Cuatro agentes de la Unidad Central Operativa (UCO) de la Guardia Civil han sostenido ante el Tribunal Supremo que el empresario Víctor de Aldama habría aprovechado el avance de las negociaciones para la obtención de la licencia de operador de hidrocarburos de Villafuel para 'endosar' a su socio Claudio Rivas el pago del chalé de La Alcaidesa (Cádiz), como parte de una contraprestación vinculada al exministro de Transportes José Luis Ábalos, en el marco de las gestiones realizadas para facilitar la concesión de dicha licencia.

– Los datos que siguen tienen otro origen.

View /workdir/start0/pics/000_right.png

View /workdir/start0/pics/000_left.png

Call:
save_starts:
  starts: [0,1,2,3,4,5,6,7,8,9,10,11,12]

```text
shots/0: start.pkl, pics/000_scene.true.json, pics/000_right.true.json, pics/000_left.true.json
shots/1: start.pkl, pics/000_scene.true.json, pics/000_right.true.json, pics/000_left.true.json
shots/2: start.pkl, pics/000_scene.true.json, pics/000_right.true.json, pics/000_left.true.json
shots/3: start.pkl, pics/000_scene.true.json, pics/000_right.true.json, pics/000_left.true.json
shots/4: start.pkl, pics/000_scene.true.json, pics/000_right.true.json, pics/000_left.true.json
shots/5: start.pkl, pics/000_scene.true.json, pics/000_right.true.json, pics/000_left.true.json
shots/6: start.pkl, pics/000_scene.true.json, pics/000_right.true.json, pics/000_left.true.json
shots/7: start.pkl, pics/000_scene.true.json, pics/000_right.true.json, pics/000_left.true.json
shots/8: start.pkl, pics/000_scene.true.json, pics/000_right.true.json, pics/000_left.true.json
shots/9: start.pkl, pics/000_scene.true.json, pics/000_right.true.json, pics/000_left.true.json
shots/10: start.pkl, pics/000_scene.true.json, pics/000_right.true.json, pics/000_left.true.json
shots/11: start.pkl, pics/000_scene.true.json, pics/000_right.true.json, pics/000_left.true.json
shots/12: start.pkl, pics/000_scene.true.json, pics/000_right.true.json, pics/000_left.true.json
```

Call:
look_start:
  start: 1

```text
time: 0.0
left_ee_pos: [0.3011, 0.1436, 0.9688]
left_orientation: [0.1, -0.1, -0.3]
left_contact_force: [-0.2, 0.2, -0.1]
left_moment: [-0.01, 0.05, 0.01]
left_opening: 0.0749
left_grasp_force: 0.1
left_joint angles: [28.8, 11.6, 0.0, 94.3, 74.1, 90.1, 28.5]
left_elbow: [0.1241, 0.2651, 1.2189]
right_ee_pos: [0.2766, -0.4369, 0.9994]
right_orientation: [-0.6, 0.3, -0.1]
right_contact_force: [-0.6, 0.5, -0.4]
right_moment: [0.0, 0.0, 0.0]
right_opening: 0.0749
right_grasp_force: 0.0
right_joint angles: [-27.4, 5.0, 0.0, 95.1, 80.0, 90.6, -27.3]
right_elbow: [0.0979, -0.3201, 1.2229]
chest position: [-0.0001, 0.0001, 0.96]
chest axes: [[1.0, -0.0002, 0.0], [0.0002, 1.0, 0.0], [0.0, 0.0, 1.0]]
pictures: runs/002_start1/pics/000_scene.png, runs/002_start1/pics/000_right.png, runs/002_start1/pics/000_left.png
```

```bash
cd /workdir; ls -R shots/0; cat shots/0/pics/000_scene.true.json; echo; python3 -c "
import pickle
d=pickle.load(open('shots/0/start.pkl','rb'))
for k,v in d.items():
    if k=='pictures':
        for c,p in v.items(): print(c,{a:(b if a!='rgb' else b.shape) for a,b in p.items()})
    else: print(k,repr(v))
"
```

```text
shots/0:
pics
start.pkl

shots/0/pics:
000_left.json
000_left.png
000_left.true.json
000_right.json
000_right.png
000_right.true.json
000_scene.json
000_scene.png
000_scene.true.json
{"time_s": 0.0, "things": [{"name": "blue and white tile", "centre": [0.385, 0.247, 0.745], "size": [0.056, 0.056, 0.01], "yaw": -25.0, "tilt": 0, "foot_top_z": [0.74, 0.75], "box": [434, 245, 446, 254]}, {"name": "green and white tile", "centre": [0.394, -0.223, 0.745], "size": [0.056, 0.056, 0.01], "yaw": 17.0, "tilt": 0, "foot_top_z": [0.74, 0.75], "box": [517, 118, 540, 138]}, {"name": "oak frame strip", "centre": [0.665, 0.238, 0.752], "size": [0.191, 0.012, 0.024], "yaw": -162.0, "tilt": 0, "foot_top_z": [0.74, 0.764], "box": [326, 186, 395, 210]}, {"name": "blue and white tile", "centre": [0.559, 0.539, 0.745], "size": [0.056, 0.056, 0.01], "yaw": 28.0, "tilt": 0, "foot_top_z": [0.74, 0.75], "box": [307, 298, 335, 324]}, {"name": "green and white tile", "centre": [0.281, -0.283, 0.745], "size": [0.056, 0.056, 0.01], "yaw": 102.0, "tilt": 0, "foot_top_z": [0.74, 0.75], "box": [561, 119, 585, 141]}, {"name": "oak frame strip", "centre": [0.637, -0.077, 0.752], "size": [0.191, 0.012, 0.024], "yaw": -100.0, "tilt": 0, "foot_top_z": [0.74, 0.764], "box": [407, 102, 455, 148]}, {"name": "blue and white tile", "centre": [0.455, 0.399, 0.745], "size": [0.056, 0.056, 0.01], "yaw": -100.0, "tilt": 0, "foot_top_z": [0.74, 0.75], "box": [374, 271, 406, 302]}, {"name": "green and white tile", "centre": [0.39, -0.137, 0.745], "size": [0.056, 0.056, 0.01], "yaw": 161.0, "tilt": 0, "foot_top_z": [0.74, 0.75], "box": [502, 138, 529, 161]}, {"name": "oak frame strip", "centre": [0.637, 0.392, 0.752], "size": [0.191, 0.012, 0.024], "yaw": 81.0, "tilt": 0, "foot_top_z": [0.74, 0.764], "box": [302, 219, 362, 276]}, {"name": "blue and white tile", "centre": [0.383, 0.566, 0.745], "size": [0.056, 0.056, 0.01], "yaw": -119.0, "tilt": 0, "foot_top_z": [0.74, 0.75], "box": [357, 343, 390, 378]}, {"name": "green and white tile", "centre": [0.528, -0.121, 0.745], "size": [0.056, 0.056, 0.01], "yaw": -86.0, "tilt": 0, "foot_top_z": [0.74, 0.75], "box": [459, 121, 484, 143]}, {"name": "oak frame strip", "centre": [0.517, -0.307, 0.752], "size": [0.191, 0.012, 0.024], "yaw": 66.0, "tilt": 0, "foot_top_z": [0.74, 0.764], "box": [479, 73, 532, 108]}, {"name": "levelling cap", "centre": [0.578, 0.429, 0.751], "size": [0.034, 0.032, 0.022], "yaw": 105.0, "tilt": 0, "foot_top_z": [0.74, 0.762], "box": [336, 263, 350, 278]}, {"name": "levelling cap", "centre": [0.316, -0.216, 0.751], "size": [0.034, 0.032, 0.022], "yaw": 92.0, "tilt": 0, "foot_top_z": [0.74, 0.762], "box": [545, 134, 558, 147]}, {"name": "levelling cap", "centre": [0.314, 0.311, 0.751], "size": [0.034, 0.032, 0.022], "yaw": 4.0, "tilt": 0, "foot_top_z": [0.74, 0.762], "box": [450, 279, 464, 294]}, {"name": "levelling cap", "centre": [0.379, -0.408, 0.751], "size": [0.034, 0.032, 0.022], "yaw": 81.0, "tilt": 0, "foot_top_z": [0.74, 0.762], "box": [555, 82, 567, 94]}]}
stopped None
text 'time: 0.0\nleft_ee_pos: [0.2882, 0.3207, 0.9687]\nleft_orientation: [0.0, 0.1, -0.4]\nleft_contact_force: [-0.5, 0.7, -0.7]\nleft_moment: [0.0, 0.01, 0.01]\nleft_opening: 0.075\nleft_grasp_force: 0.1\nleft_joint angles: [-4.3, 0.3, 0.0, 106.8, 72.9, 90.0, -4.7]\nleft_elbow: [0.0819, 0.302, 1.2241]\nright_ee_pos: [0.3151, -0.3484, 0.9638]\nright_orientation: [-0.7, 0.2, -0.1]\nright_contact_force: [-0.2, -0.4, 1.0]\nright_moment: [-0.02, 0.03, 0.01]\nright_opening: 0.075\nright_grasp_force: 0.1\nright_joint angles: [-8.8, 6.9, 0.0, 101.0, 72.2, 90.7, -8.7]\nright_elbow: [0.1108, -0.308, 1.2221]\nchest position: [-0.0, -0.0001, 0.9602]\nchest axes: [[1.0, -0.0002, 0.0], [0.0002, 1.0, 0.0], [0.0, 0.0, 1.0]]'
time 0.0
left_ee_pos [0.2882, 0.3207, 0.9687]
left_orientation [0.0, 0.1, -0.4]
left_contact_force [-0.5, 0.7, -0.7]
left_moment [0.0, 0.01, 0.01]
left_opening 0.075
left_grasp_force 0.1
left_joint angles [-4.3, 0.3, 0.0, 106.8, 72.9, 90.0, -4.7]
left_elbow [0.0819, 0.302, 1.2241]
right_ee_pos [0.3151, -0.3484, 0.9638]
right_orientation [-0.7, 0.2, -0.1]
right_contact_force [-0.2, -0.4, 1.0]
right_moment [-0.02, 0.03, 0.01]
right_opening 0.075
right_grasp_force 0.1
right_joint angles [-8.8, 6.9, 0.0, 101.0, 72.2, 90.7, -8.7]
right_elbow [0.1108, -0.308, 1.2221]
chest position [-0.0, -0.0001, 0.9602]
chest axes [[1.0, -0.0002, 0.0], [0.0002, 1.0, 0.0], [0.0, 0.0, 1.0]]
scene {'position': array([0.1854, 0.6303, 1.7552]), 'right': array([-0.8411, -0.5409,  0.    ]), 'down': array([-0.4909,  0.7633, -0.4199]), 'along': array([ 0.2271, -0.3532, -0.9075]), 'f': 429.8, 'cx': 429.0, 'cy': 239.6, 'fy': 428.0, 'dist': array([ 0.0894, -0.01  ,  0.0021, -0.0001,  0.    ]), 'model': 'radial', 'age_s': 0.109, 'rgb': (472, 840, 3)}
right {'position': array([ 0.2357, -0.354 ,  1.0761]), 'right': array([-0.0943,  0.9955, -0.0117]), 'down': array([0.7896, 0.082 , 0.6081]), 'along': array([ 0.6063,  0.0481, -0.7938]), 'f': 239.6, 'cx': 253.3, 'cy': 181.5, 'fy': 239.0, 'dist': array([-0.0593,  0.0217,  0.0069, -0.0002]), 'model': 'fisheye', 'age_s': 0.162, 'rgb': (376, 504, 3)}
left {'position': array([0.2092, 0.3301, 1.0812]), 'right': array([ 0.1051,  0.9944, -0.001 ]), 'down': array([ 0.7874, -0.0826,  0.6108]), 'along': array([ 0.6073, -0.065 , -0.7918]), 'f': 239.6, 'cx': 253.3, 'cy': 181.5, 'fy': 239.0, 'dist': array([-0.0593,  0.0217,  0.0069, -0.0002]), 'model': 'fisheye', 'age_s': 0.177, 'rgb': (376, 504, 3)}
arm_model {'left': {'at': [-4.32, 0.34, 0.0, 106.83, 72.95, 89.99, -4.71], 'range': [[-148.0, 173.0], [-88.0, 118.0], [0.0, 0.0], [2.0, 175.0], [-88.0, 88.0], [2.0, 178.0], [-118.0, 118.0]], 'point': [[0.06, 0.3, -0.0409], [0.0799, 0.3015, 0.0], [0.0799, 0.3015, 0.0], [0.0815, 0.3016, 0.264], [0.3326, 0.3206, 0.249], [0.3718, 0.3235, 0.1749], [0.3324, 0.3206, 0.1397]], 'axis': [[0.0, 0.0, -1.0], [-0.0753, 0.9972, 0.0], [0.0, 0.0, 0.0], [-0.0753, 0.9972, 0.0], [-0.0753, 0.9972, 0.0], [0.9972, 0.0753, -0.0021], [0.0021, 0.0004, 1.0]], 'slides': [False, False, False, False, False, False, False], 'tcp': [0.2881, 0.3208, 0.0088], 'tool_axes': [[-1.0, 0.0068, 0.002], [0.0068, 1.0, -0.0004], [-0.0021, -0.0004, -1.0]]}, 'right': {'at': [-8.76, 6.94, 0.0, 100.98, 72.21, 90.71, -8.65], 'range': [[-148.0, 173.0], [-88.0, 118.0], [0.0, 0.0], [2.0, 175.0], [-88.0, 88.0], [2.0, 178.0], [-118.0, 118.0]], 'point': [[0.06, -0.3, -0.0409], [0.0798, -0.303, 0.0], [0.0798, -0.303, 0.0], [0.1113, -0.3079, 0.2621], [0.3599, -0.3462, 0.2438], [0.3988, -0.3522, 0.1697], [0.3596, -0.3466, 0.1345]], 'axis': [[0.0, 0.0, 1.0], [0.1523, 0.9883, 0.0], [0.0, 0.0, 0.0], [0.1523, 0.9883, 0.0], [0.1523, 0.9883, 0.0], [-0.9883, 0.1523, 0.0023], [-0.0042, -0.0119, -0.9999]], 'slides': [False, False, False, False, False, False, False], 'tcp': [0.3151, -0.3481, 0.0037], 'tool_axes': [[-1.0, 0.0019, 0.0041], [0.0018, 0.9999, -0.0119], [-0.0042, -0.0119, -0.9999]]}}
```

En una extensa jornada en el Alto Tribunal, que finalmente se prolongó hasta las 00:03 horas del martes, los agentes de la Benemérita detallaron cómo la supuesta trama de hidrocarburos, investigada en la Audiencia Nacional, habría abordado la adquisición del inmueble en el verano de 2021, en un momento en el que las negociaciones para la licencia de Villafuel avanzaban de forma favorable. Unas gestiones que, con el paso de los meses, terminarían frustrándose al no concederse inicialmente la autorización, que acabaría llegando posteriormente por otras vías.
Según su exposición, las gestiones para que la empresa de Rivas lograra la autorización administrativa habrían progresado en un primer momento de forma positiva, generando entre los implicados la expectativa de consolidar la operación. Ese habría sido el contexto que Aldama aprovechó para imponer a su socio el coste del inmueble gaditano, de modo que fuera Rivas, y no él como inicialmente estaba previsto, quien asumiera las rentas y compromisos económicos derivados de la vivienda.
La investigación judicial apunta además a la intervención de Leonor Pano y su madre, Carmen Pano, en la adquisición de la casa destinada a un eventual uso por parte de Ábalos, mediante una fórmula de opción de compra articulada a través de una sociedad bajo su control y siguiendo instrucciones atribuidas a Aldama. Esta operación, según se expuso en sede judicial, se habría producido tras las gestiones realizadas por el exasesor de Ábalos, Koldo García, para facilitar contactos entre representantes de Villafuel y responsables del Ministerio de Industria.
Asimismo, los agentes de la UCO defendieron que tanto Koldo como el propio exministro recibieron de forma continuada diversas dádivas sufragadas por Aldama, incluso después de la salida del exministro del Gobierno, bien por compromisos económicos previamente adquiridos o por el interés del empresario en seguir contando con su capacidad de influencia política como diputado.
Entre esas supuestas contraprestaciones, la Guardia Civil situó pagos mensuales de 10.000 euros, así como el abono, a través de un testaferro, del alquiler de la vivienda de Jessica Rodríguez, expareja de Ábalos. Según los investigadores, Aldama consideraba estos pagos una fórmula para asegurarse el acceso privilegiado al entonces ministro y garantizar su capacidad de interlocución dentro de la estructura gubernamental.
En ese mismo esquema de beneficios, los agentes incluyeron también el chalé de Cádiz, adquirido por cerca de medio millón de euros por Rivas, como parte de las compensaciones asociadas a las gestiones orientadas a obtener la licencia de hidrocarburos. Según la UCO, Aldama obtuvo además unos 290.000 euros por su intermediación en la operación, que terminó deteriorándose tras el fracaso inicial de la licencia y desembocó finalmente en un procedimiento de desahucio sobre el inmueble.